Referring to FIG. 1 , an electronic cigarette 100 in accordance with a preferred embodiment of the present invention mainly includes an outer housing 1, an atomizing sheath 2, a base seat 3, an atomizing core 4, a support seat 5, an inhaling nozzle assembly 6, a battery assembly 7, a controlling assembly 8 and a lampshade 9.
Referring to FIGS. 1-2 , the outer housing 1 is a lengthwise hollow cylindrical structure, i.e., a length of the outer housing 1 is much larger than a diameter of the outer housing 1. A circumferential wall of the outer housing 1 has at least one window 10. In the preferred embodiment, the outer housing 1 has six windows 10 in total. The six windows 10 are divided into two sets. Each of the two sets has three windows 10 therein. A center connecting line of the three windows 10 is parallel to a lengthwise direction of the outer housing 1, i.e., the three windows 10 are equidistantly disposed on the outer housing 1 along the lengthwise direction of the outer housing 1. Each window of one of the two sets is located at a same height location as a corresponding window of the other of the two sets.
Referring to FIGS. 1 and 3-4 , the atomizing sheath 2 is received and fixed in the outer housing 1. A length of the atomizing sheath 2 is smaller than the length of the outer housing 1. An upper edge of the atomizing sheath 2 is substantially flush with an upper edge of the outer housing 1. An outer wall of the atomizing sheath 2 is attachably fixed to an inner wall of the outer housing 1.
The atomizing sheath 2 is made by transparent and high-temperature tolerant plastic material, such as material of poly(1,4-cyclohexylene dimethylene terephthalate glycol) (Shorted for “PCTG”). PCTG is an amorphous copolyester. A commonly used comonomer in PCTG is cyclohexane dimethanol (CHDM), and therefore a full name of PCTG is poly(1,4-cyclohexylene dimethylene terephthalate glycol). PCTG is a polycondensation product under transesterification using three monomers including terephthalic acid (PTA), ethylene glycol (EG) and cyclohexane dimethanol (CHDM). In comparison to polyethylene terephthalate (PET), PCTG additionally includes a comonomer of cyclohexane dimethanol. In comparison to poly(1,4-cyclohexamethylene dimethylene terephthalate) (PCT), PCTG additionally includes a comonomer of ethylene glycol.
The atomizing sheath 2 is substantially lengthwise cylindrical. An extending portion 22 extends inwards from an inner wall of the atomizing sheath 2 to divide the atomizing sheath 2 into a first sleeve body 21 and a second sleeve body 23. The extending portion 22 does not completely block the first sleeve body 21 from the second sleeve body 23 so that the first sleeve body 21 and the second sleeve body 23 are spatially communicated with each other.

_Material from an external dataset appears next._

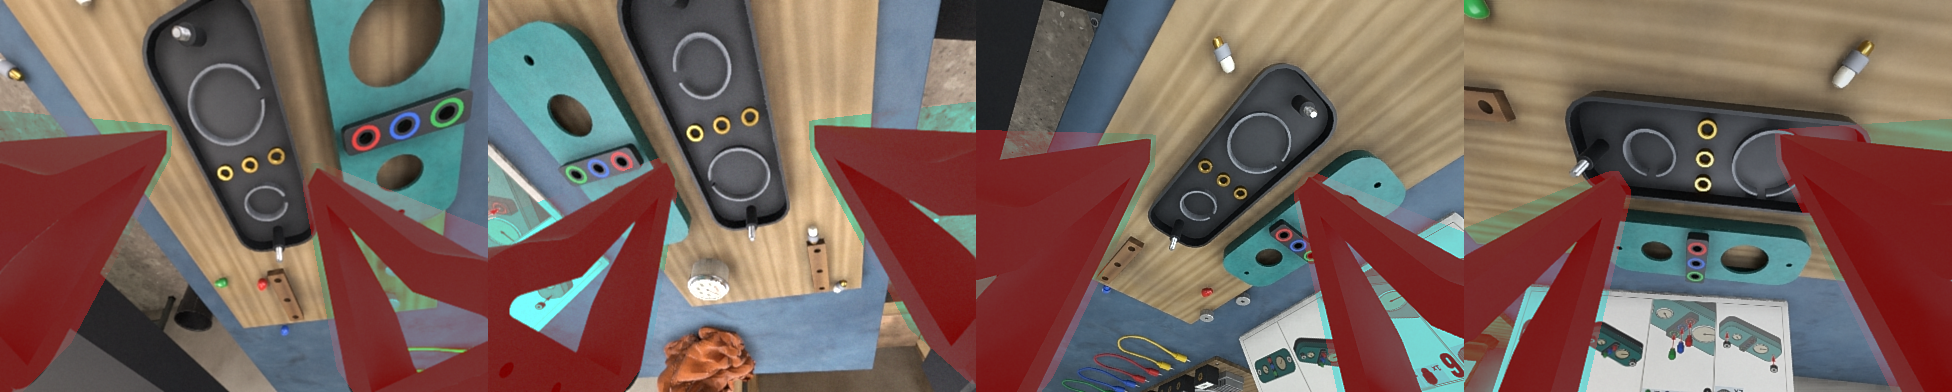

Two separating walls 211 are disposed in the first sleeve body 21. The two separating walls 211 are parallel to each other and oppositely disposed. The two separating walls 211 and the first sleeve body 21 cooperatively surround a space therebetween to form a liquid storage cavity 20. Aerosol output passageways 212 are disposed outside the separating walls 211, i.e., two aerosol output passageways 212 are respectively disposed at two opposite sides of the liquid storage cavity 20. Either one of the two aerosol output passageways 212 is cooperatively surrounded to be formed by the first sleeve body 21, a corresponding one of the two separating walls 211 and the outer housing 1. An upper edge of either one of the two separating walls 211 is lower than an upper edge of the first sleeve body 21. An indentation is formed and located above the either one of the two separating walls 211. A second protrusion 213 is disposed to extend toward a center of the first sleeve body 21 from an inner wall of an upper edge of the indentation.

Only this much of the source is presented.